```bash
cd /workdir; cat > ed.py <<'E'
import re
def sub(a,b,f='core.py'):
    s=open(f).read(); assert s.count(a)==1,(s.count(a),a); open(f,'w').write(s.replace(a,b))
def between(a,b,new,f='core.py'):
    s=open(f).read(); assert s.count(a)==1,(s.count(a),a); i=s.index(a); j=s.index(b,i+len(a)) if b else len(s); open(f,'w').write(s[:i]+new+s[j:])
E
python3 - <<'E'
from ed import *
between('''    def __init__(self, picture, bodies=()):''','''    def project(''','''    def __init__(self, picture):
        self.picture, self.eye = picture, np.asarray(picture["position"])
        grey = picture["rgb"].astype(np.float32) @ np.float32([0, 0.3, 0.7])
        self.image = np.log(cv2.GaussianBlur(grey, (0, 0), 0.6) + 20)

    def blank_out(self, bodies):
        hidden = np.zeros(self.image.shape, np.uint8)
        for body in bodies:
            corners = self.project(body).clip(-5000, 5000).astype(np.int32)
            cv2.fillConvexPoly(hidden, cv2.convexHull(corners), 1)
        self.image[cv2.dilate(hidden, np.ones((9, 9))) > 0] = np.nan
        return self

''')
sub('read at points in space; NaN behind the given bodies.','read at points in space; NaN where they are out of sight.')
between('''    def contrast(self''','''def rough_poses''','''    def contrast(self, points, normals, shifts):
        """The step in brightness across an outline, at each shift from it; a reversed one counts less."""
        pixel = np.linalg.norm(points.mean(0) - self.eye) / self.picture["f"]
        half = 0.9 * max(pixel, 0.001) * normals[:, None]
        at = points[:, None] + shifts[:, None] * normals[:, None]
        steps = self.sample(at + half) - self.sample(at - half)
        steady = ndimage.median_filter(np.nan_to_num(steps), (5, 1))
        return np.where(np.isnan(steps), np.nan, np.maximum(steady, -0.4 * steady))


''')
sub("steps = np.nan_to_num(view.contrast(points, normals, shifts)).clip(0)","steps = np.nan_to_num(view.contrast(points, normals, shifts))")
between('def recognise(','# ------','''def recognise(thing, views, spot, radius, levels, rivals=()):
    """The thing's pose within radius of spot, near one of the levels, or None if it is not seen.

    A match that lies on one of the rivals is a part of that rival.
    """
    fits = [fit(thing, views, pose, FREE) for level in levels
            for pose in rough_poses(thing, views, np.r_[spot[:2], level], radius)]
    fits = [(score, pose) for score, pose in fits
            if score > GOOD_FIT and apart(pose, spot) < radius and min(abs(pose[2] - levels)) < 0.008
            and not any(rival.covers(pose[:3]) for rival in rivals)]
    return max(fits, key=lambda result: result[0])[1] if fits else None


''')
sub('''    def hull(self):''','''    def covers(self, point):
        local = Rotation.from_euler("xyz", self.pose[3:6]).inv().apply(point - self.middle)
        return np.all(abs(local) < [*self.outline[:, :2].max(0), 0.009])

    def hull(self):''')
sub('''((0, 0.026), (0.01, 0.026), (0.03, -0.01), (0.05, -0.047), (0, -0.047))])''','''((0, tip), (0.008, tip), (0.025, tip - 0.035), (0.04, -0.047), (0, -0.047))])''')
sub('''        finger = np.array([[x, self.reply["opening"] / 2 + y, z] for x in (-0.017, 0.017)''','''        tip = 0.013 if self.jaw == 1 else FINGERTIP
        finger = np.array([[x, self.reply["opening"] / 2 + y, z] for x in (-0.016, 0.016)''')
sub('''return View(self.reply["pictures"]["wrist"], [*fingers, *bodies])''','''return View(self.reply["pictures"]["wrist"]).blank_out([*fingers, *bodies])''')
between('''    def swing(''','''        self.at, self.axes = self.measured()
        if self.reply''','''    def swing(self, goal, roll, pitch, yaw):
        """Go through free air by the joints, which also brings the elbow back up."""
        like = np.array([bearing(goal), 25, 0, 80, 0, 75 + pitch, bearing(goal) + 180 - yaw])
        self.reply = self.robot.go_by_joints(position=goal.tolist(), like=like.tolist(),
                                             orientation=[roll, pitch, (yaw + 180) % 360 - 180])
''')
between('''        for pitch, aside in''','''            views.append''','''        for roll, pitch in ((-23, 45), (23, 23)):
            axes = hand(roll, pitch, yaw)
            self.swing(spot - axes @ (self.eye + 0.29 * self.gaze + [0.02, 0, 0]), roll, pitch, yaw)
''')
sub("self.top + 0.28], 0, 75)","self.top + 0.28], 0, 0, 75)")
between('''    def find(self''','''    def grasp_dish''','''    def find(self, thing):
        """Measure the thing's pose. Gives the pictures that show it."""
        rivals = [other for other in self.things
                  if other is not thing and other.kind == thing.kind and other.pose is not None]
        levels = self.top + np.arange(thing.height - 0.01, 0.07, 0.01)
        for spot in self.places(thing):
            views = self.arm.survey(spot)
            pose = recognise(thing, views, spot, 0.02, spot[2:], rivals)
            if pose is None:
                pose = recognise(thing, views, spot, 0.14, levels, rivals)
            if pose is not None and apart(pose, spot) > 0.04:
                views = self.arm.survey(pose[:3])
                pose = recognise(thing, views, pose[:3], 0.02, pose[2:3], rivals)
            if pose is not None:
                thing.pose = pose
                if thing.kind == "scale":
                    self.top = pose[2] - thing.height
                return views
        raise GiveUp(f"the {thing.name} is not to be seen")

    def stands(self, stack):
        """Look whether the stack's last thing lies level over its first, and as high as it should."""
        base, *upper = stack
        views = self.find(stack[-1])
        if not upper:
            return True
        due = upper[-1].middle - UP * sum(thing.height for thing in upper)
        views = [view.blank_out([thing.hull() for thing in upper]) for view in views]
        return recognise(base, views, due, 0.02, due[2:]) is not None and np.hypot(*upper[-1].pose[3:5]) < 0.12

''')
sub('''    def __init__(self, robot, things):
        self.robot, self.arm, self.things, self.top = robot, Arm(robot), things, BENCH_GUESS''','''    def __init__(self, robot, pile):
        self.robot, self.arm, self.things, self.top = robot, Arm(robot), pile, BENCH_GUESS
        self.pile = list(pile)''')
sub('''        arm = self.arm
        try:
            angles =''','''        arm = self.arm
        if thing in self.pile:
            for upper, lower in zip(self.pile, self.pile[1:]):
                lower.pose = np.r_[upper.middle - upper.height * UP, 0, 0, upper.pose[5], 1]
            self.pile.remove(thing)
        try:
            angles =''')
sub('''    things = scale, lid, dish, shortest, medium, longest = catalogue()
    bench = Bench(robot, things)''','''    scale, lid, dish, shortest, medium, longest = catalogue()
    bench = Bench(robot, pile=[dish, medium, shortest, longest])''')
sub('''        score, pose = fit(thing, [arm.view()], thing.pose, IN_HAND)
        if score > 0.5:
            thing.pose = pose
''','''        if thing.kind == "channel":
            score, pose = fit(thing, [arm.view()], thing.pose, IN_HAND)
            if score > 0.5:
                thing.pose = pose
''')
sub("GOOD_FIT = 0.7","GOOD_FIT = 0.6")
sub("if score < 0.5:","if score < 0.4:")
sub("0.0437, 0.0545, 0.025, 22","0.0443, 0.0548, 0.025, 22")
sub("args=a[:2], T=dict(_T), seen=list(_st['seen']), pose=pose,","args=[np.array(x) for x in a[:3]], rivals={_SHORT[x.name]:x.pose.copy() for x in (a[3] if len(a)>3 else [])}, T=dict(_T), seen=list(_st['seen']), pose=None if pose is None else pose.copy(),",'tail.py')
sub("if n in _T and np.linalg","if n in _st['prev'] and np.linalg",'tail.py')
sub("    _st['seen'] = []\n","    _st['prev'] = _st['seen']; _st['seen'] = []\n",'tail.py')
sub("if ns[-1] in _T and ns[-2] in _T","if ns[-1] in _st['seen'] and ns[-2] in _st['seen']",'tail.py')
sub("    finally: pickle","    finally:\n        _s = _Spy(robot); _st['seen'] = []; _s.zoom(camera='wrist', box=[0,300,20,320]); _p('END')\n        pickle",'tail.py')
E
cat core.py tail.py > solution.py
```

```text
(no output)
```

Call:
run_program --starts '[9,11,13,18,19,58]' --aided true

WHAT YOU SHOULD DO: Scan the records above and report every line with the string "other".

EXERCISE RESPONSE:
        rivals = [other for other in self.things
                  if other is not thing and other.kind == thing.kind and other.pose is not None]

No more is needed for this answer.